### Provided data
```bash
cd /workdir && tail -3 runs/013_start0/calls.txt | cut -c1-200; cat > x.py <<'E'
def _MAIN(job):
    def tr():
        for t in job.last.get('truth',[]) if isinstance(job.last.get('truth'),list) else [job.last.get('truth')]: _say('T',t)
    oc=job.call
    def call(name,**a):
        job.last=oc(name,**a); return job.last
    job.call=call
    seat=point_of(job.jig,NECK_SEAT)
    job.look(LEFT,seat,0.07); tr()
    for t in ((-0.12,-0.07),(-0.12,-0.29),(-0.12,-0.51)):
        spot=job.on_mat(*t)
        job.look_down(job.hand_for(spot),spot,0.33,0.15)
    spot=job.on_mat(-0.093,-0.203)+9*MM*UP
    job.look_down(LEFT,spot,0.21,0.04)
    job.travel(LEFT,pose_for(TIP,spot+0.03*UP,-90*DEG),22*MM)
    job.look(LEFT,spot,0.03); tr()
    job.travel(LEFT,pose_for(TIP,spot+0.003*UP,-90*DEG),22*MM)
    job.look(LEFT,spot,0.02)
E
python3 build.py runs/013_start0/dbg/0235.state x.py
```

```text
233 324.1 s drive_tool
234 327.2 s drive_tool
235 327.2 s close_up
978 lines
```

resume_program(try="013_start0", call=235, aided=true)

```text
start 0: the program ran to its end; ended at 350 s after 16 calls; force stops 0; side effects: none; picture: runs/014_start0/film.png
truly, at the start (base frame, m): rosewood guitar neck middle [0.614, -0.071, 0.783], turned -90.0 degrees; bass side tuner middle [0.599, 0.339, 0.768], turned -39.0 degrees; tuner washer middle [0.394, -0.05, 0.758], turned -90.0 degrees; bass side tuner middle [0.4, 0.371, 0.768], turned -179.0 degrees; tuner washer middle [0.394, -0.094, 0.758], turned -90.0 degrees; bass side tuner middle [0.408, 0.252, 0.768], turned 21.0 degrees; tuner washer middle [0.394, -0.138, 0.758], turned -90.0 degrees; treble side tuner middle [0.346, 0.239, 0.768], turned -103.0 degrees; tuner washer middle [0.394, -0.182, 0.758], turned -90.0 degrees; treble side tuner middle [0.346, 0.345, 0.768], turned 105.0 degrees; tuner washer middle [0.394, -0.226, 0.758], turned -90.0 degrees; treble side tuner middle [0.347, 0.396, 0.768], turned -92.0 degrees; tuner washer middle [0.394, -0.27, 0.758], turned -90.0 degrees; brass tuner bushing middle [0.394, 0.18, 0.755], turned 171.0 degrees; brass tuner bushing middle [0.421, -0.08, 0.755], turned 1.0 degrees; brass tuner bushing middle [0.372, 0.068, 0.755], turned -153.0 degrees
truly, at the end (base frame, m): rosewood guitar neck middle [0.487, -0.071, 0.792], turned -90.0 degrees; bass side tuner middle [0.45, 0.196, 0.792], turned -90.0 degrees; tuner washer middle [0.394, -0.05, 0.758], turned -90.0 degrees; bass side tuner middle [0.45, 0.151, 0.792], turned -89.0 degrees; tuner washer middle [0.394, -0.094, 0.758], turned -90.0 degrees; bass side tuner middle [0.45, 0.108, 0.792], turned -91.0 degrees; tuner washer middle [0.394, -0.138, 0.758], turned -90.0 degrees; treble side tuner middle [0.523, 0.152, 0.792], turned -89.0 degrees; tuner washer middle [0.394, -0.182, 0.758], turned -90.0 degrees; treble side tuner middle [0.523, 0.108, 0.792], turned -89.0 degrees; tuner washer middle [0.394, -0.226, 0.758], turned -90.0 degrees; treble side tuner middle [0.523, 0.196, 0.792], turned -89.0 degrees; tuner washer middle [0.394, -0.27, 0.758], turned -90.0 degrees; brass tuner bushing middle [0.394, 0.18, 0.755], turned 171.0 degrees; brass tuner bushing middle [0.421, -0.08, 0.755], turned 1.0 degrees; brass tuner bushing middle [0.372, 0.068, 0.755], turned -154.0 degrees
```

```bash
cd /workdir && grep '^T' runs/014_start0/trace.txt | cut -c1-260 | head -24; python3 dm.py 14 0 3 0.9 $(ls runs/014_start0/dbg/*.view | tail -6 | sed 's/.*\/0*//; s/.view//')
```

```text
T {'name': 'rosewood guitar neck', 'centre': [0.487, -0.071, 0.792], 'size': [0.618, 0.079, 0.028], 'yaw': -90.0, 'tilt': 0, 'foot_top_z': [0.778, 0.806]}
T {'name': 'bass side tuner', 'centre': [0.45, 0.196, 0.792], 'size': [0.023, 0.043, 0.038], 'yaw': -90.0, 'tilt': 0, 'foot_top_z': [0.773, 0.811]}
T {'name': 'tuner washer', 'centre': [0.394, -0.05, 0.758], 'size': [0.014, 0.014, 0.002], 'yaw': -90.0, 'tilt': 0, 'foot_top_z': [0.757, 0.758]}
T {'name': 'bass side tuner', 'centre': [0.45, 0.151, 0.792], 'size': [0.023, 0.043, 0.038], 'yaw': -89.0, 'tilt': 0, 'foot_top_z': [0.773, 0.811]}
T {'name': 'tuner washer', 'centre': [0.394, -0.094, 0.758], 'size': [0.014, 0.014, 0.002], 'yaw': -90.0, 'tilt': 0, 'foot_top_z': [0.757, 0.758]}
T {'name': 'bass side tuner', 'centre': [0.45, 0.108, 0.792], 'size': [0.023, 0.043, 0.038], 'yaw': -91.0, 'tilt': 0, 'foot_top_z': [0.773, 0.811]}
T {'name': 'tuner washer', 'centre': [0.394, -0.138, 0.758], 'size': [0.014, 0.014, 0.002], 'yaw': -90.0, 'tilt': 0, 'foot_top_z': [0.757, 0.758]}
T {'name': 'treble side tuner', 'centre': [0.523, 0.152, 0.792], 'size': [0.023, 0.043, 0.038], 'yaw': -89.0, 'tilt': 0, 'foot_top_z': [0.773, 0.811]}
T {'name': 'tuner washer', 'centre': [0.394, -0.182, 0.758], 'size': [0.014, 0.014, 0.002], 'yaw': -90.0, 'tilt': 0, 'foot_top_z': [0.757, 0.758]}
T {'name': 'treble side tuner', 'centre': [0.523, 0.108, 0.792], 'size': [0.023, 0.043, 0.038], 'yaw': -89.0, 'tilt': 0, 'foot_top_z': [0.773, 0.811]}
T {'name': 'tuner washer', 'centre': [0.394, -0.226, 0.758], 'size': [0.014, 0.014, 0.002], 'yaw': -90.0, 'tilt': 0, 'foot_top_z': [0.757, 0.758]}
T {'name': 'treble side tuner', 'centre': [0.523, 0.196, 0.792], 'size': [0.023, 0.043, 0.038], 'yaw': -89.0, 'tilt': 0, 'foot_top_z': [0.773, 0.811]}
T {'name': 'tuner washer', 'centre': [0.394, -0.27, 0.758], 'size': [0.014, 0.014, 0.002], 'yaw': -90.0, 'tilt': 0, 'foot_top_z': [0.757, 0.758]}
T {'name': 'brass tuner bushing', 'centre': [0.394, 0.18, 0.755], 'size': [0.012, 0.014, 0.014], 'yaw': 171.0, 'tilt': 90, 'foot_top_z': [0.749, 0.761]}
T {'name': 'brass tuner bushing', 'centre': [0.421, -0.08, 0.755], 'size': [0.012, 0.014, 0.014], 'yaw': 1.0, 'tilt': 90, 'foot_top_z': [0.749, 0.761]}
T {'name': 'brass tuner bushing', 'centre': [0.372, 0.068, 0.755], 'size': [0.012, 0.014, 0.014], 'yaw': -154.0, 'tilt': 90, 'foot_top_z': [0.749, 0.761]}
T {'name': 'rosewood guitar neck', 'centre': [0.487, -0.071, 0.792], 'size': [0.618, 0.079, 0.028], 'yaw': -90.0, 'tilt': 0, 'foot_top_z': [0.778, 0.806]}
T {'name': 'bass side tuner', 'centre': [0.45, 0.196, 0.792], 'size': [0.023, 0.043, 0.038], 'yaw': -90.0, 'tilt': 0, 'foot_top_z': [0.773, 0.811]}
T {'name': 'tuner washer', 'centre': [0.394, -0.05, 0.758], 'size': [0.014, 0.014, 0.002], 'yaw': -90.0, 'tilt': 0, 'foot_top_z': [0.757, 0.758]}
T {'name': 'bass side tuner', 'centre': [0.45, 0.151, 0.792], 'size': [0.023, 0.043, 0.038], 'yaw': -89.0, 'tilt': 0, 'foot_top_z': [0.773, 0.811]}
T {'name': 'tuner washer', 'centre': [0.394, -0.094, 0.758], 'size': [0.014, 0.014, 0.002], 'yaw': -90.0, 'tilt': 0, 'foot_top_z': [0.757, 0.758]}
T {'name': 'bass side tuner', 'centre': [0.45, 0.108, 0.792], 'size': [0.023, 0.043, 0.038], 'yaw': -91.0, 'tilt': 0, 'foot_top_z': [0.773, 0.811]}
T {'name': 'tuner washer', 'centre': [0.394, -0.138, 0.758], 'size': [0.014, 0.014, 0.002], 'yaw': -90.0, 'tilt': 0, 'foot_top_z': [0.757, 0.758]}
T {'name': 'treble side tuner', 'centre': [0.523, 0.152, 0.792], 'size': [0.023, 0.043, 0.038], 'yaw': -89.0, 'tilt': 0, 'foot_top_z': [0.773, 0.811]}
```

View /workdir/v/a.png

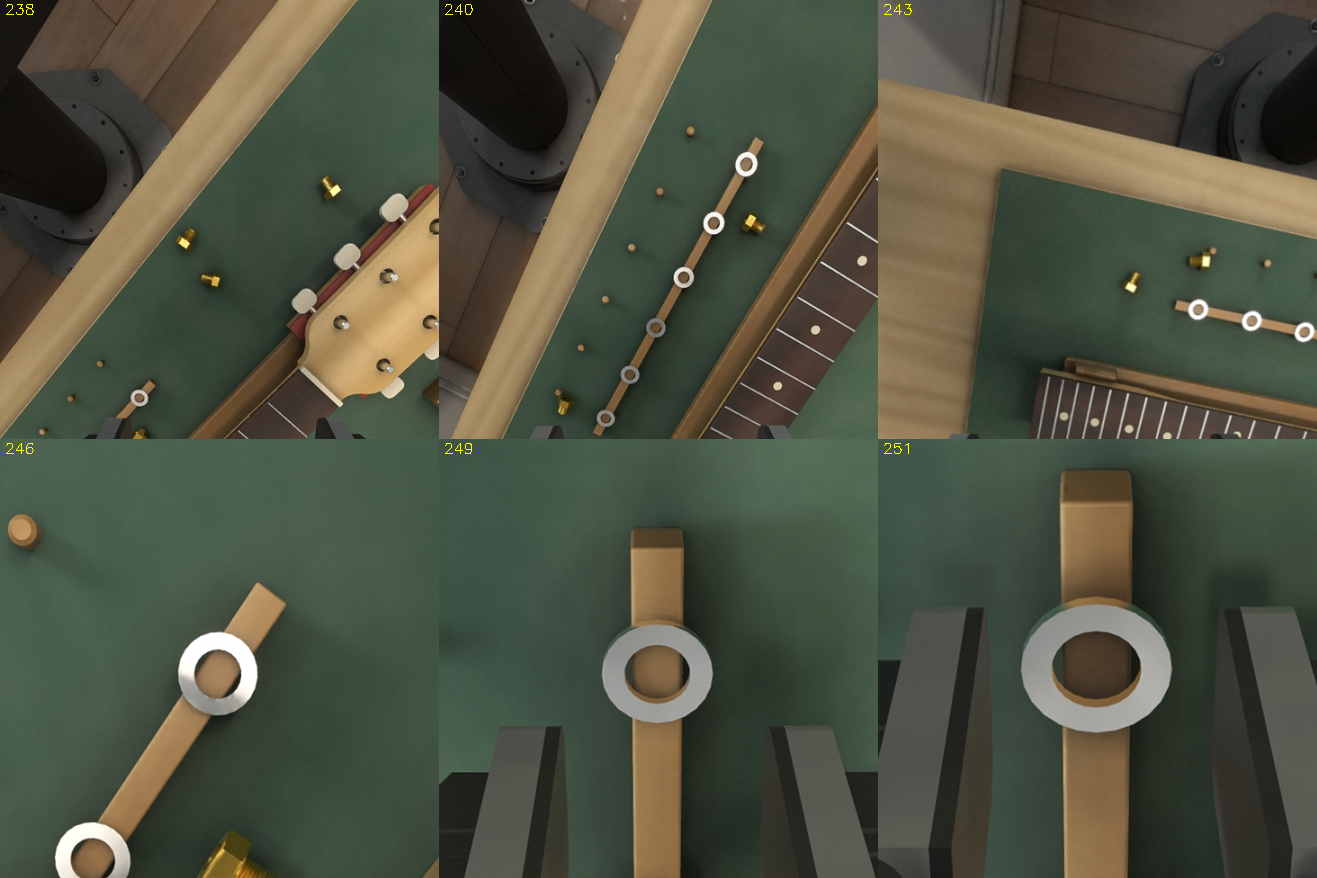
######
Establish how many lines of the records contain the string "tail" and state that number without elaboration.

2